Björn Franke News - Projects - Research - Teaching - Biography
Workshops, Seminars and Lectures Björn Franke teaches practical and theoretical aspects of design in studio courses, seminars, workshops and lectures. All seminars have both theoretical and practical components. The range of topics and briefings below are outcomes of his research activities and reflect his personal interest in and approach to design.
This seminar investigates the theoretical foundations of design and design practice as well as current issues and future directions of design. The theoretical analysis includes design as social action, design and responsibility, sociology of objects and cognitive design processes. Current issues in design such as participatory design, customisation, and design activism will be approached through an analysis of literature and design projects. The seminar provides a forum to develop skills in design research and thinking and to understand the various factors that shape design activity, research, teaching, and outcomes.
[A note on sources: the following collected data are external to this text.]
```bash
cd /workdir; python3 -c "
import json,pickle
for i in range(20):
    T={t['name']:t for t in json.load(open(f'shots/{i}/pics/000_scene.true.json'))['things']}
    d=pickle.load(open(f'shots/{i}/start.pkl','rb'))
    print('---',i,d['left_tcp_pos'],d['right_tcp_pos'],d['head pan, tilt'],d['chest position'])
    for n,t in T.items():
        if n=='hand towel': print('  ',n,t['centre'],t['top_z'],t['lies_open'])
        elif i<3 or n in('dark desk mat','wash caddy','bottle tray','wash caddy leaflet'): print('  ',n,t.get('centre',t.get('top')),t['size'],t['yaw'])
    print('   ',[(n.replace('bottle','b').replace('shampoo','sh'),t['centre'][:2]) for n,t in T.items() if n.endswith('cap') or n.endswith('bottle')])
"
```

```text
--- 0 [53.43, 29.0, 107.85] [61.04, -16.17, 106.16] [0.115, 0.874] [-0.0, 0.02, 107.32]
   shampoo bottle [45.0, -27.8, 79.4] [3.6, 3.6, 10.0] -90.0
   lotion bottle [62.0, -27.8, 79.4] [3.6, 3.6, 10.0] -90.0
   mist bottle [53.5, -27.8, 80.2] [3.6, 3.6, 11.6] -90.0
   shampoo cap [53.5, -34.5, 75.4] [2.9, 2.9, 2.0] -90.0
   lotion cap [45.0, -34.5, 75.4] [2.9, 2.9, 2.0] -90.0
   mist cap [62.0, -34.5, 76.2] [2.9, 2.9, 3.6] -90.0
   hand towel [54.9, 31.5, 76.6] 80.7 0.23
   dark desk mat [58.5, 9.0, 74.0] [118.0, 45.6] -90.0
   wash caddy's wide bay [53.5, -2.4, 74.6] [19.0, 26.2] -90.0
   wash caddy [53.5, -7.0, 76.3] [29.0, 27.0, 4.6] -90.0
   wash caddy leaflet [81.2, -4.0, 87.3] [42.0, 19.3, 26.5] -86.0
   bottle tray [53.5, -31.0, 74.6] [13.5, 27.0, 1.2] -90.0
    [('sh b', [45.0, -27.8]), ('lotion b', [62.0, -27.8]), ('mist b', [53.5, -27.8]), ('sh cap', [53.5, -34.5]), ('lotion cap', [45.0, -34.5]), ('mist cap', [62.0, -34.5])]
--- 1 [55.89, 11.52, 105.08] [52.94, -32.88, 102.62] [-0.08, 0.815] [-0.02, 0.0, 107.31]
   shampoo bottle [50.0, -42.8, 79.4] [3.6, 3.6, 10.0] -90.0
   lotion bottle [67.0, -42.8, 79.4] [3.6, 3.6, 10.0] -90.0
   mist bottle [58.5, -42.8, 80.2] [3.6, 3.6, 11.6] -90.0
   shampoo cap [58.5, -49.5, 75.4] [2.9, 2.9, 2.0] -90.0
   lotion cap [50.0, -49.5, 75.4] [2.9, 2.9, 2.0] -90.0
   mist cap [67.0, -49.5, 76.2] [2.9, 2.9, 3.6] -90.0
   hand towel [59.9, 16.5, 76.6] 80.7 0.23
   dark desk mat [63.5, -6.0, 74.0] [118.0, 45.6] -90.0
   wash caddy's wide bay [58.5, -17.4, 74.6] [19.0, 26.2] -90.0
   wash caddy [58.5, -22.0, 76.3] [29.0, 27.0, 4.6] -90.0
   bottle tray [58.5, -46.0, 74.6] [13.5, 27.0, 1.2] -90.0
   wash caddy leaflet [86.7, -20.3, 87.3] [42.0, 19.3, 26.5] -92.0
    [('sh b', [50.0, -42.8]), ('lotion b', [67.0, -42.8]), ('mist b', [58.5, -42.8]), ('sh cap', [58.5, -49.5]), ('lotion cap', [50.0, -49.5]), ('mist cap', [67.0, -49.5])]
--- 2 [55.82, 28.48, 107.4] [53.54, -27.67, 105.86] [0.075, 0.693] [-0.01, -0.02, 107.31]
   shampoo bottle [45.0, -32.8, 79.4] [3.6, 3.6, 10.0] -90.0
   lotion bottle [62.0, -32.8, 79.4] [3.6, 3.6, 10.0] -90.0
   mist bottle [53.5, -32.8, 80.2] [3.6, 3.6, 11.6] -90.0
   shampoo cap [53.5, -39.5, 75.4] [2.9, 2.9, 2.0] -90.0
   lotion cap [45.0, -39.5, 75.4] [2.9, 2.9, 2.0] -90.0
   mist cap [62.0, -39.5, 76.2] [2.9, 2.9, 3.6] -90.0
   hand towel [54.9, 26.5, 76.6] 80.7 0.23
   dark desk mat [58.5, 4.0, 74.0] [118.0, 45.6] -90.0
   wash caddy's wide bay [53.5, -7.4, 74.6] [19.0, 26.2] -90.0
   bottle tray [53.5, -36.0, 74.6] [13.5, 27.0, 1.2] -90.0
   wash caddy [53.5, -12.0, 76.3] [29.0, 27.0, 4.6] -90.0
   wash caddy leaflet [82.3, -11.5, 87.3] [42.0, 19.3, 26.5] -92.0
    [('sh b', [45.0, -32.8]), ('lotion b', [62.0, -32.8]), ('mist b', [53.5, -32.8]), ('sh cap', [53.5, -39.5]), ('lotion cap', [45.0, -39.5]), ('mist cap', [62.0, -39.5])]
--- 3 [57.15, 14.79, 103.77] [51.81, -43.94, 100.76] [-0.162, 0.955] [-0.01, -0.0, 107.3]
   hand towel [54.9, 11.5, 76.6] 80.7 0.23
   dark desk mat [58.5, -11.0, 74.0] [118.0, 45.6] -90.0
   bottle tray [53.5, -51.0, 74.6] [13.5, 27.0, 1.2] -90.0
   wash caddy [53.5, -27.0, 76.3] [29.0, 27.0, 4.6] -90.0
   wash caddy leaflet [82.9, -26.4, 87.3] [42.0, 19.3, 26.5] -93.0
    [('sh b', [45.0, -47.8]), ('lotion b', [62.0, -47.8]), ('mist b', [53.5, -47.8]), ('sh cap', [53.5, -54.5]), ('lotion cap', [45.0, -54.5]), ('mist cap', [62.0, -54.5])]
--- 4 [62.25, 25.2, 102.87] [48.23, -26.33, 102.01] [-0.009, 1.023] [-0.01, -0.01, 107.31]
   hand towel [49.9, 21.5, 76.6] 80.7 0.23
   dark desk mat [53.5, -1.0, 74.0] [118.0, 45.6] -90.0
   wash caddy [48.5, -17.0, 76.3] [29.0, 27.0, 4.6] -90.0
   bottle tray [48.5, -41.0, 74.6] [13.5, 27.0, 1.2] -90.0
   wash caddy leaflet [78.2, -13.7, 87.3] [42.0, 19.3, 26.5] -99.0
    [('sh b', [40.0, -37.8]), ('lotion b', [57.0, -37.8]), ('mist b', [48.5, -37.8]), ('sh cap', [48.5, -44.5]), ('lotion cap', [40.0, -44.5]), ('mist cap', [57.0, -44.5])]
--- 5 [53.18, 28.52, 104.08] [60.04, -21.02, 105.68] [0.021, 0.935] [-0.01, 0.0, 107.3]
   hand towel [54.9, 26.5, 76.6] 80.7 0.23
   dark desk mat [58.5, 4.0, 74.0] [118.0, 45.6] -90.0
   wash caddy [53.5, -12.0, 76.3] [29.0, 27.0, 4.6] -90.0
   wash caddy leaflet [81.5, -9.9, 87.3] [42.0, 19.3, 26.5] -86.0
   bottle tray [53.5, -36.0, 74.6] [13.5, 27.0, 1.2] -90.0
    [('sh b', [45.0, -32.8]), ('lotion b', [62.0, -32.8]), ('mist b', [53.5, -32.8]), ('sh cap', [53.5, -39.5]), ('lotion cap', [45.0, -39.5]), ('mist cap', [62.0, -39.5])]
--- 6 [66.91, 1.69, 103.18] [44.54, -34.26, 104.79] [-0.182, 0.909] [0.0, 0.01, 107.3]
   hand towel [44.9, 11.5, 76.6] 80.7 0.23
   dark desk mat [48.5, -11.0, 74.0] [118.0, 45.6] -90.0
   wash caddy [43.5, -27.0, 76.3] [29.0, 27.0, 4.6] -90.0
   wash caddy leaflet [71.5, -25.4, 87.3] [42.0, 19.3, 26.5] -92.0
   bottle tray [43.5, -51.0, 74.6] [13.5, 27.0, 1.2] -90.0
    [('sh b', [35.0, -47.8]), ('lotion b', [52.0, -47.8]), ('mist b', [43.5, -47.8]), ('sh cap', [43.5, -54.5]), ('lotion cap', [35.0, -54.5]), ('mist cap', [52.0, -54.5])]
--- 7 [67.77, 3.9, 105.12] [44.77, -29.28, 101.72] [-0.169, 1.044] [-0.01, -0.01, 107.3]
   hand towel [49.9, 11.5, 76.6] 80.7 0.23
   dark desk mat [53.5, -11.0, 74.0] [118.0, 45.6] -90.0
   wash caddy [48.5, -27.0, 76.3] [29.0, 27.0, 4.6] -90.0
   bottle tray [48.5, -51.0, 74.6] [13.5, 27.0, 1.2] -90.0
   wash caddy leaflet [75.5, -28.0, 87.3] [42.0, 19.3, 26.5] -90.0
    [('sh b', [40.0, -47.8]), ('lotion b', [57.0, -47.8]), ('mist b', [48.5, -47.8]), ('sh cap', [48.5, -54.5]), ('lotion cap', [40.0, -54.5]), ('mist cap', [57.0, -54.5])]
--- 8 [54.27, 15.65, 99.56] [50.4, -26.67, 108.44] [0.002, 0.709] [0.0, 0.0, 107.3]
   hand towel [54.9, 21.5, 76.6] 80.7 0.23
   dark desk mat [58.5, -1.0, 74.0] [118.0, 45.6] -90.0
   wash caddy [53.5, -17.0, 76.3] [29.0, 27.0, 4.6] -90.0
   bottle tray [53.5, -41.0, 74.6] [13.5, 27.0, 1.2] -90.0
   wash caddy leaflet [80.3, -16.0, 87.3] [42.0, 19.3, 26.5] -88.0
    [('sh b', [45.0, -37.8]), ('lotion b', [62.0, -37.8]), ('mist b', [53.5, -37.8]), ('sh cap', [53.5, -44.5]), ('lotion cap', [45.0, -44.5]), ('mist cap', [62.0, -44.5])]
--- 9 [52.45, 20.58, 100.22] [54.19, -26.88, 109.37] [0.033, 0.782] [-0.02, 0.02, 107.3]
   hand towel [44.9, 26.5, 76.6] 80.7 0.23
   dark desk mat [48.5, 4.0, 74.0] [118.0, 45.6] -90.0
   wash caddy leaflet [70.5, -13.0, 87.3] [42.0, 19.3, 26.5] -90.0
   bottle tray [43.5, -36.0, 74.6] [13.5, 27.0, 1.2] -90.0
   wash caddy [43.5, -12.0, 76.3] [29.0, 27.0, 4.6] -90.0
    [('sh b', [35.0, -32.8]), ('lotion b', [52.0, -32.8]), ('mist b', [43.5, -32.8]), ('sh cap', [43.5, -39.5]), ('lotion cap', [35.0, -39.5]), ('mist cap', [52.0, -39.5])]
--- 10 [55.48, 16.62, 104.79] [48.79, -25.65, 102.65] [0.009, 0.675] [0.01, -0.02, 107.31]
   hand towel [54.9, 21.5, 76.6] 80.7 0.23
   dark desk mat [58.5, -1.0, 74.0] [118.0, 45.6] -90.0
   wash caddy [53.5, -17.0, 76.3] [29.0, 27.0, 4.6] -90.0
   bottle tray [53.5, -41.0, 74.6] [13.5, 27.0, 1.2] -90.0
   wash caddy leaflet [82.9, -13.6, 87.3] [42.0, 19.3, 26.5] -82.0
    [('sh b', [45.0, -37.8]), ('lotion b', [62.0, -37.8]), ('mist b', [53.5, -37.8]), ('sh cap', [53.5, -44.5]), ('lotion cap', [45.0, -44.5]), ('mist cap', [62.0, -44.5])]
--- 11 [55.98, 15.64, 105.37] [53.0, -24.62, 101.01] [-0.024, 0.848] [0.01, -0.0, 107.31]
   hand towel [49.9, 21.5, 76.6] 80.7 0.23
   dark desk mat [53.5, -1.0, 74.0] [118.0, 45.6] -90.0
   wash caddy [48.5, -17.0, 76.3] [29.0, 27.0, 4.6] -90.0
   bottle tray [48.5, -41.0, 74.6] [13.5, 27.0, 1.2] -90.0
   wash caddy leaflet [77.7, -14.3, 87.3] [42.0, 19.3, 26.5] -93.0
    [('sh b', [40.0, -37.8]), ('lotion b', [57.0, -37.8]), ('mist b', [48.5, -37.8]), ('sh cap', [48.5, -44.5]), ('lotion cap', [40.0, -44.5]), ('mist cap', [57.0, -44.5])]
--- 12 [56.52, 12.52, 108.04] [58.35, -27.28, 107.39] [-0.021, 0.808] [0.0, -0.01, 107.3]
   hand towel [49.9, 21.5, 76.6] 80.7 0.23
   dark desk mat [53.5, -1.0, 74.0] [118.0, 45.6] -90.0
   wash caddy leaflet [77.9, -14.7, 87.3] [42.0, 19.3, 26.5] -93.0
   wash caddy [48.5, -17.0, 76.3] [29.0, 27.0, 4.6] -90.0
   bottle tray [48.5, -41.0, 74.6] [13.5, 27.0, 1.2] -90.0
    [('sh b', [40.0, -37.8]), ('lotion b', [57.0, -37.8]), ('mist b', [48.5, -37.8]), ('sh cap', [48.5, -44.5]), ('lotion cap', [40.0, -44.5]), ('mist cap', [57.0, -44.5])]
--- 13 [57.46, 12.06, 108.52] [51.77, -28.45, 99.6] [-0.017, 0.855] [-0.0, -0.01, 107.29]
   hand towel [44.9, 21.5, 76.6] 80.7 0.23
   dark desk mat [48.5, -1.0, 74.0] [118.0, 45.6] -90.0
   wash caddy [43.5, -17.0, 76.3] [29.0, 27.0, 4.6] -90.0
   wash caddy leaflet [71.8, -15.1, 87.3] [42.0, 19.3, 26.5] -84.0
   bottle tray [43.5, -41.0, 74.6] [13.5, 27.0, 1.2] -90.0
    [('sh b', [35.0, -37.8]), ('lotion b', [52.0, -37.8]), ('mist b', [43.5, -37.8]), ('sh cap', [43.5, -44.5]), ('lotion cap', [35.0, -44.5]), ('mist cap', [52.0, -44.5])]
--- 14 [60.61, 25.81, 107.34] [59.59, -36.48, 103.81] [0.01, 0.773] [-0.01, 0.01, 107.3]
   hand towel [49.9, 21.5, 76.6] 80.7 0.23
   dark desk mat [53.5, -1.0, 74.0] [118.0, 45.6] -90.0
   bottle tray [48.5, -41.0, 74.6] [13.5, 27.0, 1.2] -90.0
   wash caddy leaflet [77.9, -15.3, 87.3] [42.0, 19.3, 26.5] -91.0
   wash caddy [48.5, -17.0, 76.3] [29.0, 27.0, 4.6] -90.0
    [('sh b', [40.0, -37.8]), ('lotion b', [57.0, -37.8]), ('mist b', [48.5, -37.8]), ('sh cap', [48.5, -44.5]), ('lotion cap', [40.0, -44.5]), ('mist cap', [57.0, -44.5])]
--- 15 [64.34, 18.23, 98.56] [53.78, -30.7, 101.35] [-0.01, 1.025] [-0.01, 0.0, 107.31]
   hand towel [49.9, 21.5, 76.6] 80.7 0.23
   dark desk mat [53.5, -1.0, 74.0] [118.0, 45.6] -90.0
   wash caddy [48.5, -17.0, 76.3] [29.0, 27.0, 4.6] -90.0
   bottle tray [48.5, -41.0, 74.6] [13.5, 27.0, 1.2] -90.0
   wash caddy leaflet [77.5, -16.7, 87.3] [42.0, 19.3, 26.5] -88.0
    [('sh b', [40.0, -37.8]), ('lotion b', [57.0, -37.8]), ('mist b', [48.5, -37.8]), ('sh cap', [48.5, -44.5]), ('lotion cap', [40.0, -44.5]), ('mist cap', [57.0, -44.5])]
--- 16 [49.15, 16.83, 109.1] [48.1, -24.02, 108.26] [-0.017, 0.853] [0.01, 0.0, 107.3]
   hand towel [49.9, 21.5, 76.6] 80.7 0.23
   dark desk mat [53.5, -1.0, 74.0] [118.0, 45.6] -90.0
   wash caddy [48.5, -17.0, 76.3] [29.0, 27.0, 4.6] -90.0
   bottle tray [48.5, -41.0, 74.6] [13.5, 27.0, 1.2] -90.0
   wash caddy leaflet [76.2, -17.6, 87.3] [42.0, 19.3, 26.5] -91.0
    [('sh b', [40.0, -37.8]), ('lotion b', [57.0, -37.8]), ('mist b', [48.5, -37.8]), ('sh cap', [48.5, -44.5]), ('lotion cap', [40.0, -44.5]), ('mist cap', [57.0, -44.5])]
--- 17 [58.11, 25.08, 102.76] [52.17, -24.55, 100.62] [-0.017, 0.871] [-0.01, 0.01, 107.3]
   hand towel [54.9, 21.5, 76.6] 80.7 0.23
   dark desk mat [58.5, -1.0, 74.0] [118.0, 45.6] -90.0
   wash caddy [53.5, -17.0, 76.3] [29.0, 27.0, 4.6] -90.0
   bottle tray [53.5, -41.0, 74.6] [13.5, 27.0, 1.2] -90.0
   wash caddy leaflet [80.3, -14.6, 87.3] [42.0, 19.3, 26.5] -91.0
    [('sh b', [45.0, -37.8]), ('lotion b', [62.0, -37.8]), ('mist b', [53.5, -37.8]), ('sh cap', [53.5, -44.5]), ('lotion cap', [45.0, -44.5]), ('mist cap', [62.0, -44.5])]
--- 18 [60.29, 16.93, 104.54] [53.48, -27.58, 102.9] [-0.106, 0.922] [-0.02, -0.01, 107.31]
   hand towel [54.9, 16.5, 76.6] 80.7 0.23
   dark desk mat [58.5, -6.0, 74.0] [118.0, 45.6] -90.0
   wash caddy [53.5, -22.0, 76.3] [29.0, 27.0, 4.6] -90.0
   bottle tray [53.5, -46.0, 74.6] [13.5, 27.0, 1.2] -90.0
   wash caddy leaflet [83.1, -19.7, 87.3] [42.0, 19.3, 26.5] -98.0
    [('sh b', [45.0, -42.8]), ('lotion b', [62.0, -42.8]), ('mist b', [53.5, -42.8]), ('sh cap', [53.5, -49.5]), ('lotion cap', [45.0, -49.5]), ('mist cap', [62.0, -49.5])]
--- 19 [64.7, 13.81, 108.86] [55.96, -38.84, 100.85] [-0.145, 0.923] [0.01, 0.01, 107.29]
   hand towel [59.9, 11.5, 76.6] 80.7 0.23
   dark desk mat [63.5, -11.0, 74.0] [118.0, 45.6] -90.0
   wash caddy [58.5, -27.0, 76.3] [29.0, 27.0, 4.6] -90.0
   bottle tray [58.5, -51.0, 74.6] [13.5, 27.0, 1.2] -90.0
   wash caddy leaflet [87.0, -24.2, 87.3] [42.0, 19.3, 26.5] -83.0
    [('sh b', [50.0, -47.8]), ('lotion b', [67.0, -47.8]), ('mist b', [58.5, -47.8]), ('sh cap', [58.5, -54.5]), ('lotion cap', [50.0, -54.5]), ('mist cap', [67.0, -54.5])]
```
This seminar aims to develop an understanding of the relationship between technology and society. Drawing on perspectives from history, anthropology, sociology and philosophy, the seminar explores the co-evolutionary aspects between technology and society. It aims to evaluate possibilities in design that embrace the concept of transdisciplinarity, moving beyond traditional subject boundaries and combining art and technology to expose the cultural divisions between art/humanities and science/technology.
The world that we live in is to a large extent the product of deliberate planning and construction. The built objects and environment that surround us strongly condition our actions, experiences, and sense of personal and collective possibilities. This seminar explores the relationship between the design of artefacts and the quality of social and political life. It investigates the social, cultural and political origins of designs and ways in which political ideas are represented in design. The inquiry is interdisciplinary, drawing on approaches from social science, philosophy, engineering, industrial design, architecture, urban planning, and information systems.
The home has been the manifestation of a technological utopia throughout the twentieth century and has been immortalised in the ‘Monsanto House of the Future’ in Disneyland, the US TV series ‘The Jetsons’ or the famous ‘Kitchen Debate’ between Richard Nixon and Nikita Khrushchev at the 1959 American National Exhibition in Moscow. Houses of the future are mainly a spectacularisation new technologies for marketing and advertising purposes of a society that is obsessed with the future and the latest gadgets. They mainly use clichés and stereotypical consumers and reinforce the status quo rather than exploring new aesthetic possibilities for human interaction. This course explores past and present manifestations of the ‘future’ in the home and aims to critique the blind faith and belief in technological progress as well as the underlying technorhetoric of the ‘better future’ in science, marketing and advertising. We examine the relationship between real human needs and marketing of new technologies and will explore alternative aesthetic possibilities to use technology in the home.
It is through an understanding of the operation of a host that a parasite can co-exist and adapt to its environment. The parasite does not attempt to change its host through destruction since its own survival depends on the existence of its host. It instead must learn to adapt to changes in the host’s structure. The task is to take an existing artefact or spatial situation and modify it, so that the existing function of the object or space is significantly improved, or that it enables access to resources which were previously inaccessible, or that it provides a completely new function or viewpoint.
The restaurant »Dialogue in the Dark« creates an extraordinary atmosphere for the customer by being completely dark. Virtually blindfolded, the customers see neither the food nor any of the dinner guests and therefore have to experience the dinner through other senses. Design a concept for a dining event that, similar to the aforementioned example, provides an original experience through a singular factor for the customer. The task is to specify the factor and the resulting experience and develop the design around that, for example, by adding or subtracting something from the usual dining experience.
The mass market consumer culture often neglects the complex needs as humans are often treated as impersonal users or consumers. Real humans, however, may require more specific and unique objects and spaces beyond customisation, which acknowledges their complexities, contradictions and irrationality. The task is to design a space for a person with a mental affliction (hypochondria, panic disorders, paranoia, or similar) by considering the space as a retreat within the person’s home where the affliction can be exhibited or relief can be found.
In near future, keeping live animals as pets may become obsolete, as they will be replaced by robotic pets: no more hamsters accidentally flushed down the toilet or dogs given as Christmas gifts abandoned on roadsides. Robotic pets may learn tricks; they do not require to be fed and they can be simply shut off during family vacations. The task is to design an environment in which humans and artificial pets can interact. What kind of pets will there be? Will they be based on existing animals or will there be new forms? How will the artificiality of the pets influence the space? How will it be different from existing spaces?
As an outsider, one only gets glimpses of what a city is truly about; we can but speculate how the city really works, what secrets it holds, what strange technologies are embedded in its infrastructure, who and what goes where and why. Consider a very particular kind of tourist – an explorer – who actively seeks out to investigate the hidden networks (e.g. electronic, transportation, social, political) of the city. This tourist would find stimulation and nourishment in infrastructures which are off-limits to the casual visitor. The task is to design a transformer for a subversive tourist, that changes 'negative' aspects of the city into 'positive' experiences. The transformer should be considered in abstract terms, as a device, machine or kit, which changes something and has an input and an output.